Filmbook: "The Descendants" (2011)


Instead of drawing together in crisis, the King family seems to be drifting apart: Father Matt (George Clooney) has just found out that his wife Elizabeth, who has been in a coma since a sailboat accident a few weeks earlier, is not improving and her doctor is bound to the Do Not Resuscitate order she signed before she died. Matt must now break the news to family and friends, as well as to his daughters, troublemaker Alex (Shailene Woodley) and the just-tipping-toward-rebellion Scottie (Amara Miller).


Having let his wife take the lead with their daughters throughout their marriage, Matt finds himself performing the motions of parenting without any idea of what he's being called to do. At the same time, he's managing the sale of his extended family's ancestral parcel of land, a small decision that comes to overlap with his family crisis in an unexpected way.

This movie kind of snuck up on me with its greatness. I was expecting it to be good, but I wasn't expecting to be still thinking about it weeks after I saw it.
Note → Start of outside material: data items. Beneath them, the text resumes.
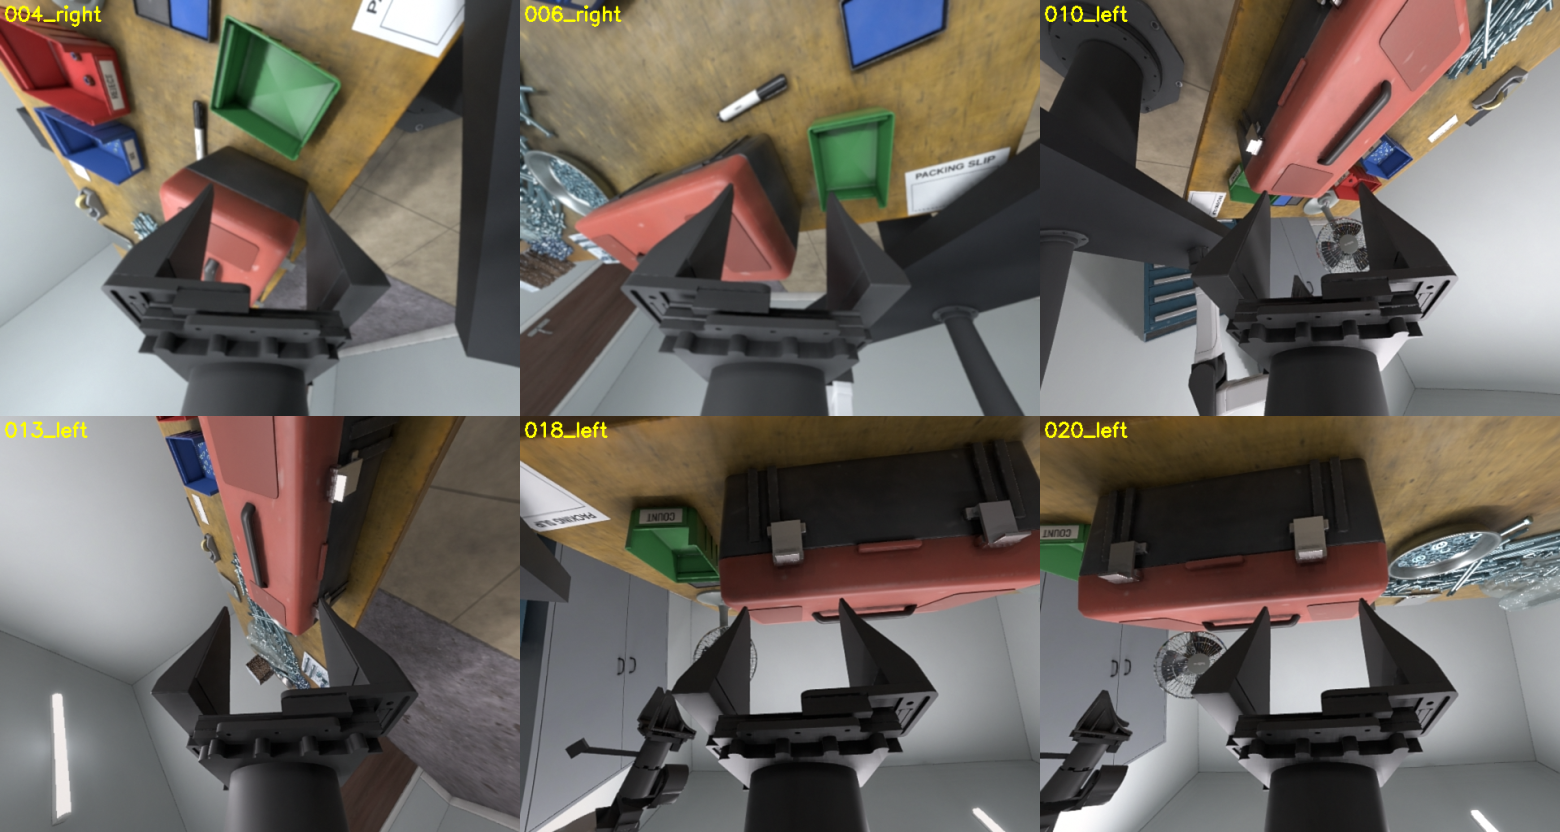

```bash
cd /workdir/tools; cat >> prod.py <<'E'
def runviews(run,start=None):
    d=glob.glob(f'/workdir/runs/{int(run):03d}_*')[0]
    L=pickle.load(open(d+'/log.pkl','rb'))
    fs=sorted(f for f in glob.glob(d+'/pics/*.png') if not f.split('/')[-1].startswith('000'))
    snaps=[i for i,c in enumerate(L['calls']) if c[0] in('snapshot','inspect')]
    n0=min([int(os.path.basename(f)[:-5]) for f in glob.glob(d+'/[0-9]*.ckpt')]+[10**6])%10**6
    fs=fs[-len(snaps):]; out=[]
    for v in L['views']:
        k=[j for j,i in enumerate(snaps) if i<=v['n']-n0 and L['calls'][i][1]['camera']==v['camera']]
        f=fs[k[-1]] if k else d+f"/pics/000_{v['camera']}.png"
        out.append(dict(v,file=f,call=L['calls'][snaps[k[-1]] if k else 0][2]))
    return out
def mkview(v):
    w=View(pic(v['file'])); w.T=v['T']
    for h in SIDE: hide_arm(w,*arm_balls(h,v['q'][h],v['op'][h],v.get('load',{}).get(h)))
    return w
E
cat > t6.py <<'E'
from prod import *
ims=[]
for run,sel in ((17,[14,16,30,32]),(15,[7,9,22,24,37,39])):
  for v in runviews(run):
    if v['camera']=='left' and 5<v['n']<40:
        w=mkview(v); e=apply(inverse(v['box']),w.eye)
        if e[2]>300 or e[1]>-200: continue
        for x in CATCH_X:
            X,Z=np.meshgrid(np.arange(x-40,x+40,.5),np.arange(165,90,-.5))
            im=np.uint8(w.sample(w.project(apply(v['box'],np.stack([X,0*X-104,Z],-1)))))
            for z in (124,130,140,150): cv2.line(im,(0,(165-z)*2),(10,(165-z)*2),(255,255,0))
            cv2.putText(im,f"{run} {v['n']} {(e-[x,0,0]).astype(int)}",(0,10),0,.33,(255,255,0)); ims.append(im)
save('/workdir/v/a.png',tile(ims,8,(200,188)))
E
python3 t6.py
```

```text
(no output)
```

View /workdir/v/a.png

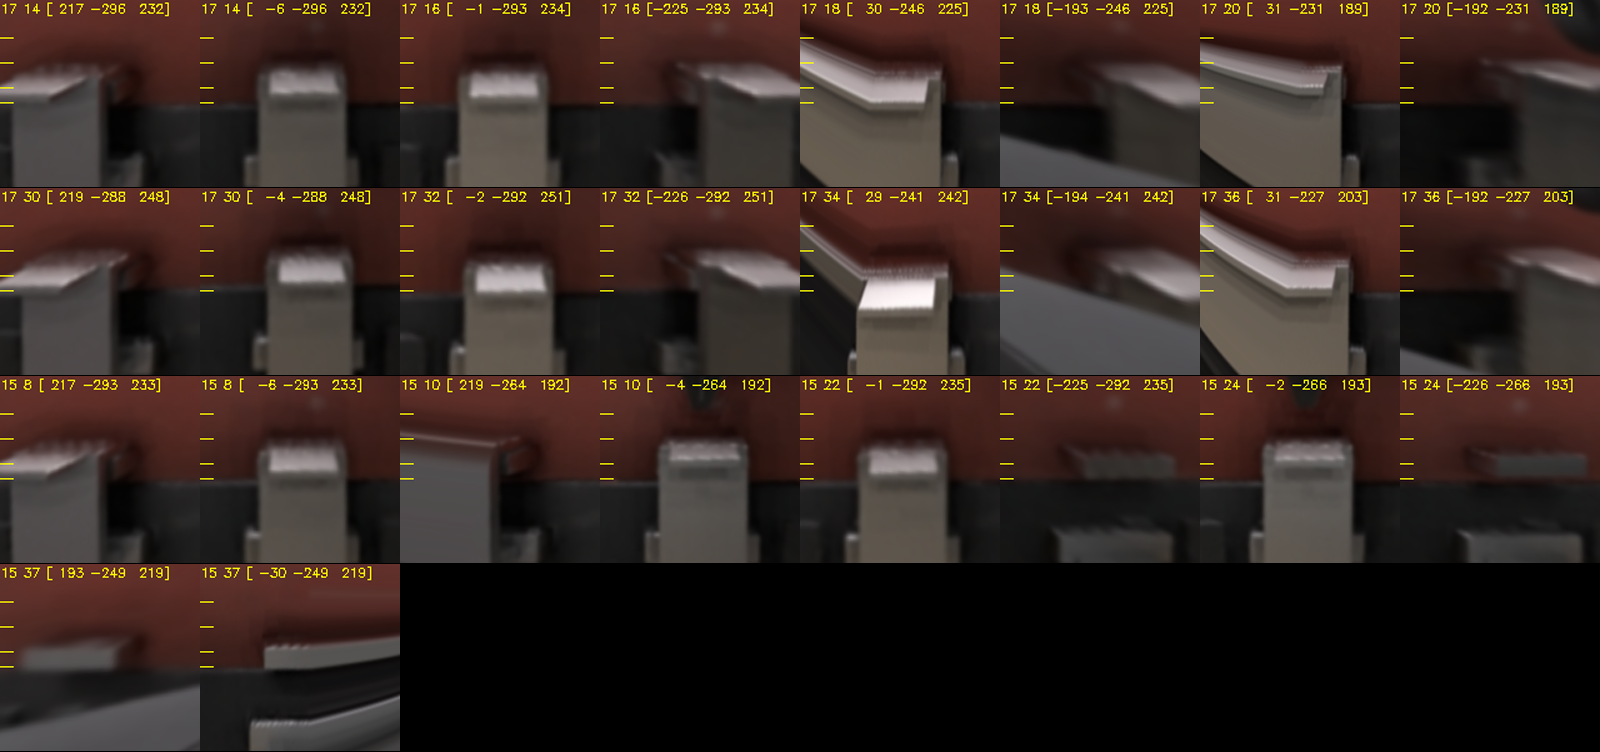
Clooney, Woodley, Miller and Nick Krause as Alex's dopey friend Sid (Krause must have been created in a lab exactly to play Sid, he's just exactly right) are unquestionably the ensemble cast of the year. I think the kids were actually toned down somewhat from the novel to be less obnoxious, but it works here. (And no motherfucking Mr. Mom jokes. It has to be said! Thanks for not going there!)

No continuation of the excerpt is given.